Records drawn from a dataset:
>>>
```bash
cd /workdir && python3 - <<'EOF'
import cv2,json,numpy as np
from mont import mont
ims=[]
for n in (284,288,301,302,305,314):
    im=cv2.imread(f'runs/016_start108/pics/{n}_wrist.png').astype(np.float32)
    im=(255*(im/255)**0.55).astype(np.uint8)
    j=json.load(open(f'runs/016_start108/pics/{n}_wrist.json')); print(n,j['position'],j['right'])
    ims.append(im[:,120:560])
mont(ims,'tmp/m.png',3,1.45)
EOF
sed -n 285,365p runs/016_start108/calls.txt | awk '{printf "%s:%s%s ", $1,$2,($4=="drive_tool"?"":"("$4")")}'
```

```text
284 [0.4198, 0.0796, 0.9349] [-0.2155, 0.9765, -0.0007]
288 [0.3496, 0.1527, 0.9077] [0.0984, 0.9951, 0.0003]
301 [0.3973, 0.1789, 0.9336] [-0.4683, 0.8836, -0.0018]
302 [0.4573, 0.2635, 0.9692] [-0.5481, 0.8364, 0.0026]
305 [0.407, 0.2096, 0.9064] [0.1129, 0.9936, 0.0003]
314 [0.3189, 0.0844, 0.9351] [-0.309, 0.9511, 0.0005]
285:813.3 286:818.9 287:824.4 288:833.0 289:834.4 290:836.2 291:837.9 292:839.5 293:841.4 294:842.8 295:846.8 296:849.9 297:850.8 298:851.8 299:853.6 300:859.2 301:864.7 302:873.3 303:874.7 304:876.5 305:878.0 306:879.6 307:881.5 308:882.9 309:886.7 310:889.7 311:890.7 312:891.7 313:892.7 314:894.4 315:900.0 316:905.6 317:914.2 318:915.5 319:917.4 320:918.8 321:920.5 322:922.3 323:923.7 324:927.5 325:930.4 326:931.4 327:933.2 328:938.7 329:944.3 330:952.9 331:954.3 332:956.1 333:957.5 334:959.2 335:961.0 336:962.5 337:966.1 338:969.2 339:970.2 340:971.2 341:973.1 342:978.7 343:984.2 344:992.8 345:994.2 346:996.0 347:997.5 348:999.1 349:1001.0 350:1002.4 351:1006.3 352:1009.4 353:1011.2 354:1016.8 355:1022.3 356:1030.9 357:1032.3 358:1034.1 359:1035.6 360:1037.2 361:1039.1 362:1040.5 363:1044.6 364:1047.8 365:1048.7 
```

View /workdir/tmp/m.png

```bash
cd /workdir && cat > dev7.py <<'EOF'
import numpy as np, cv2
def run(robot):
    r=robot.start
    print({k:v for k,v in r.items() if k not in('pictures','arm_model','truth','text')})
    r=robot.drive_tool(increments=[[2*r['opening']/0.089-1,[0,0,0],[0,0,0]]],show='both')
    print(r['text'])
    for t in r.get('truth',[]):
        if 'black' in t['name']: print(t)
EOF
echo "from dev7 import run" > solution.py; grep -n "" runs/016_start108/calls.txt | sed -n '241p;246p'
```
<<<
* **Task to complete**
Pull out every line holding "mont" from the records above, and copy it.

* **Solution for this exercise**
from mont import mont
mont(ims,'tmp/m.png',3,1.45)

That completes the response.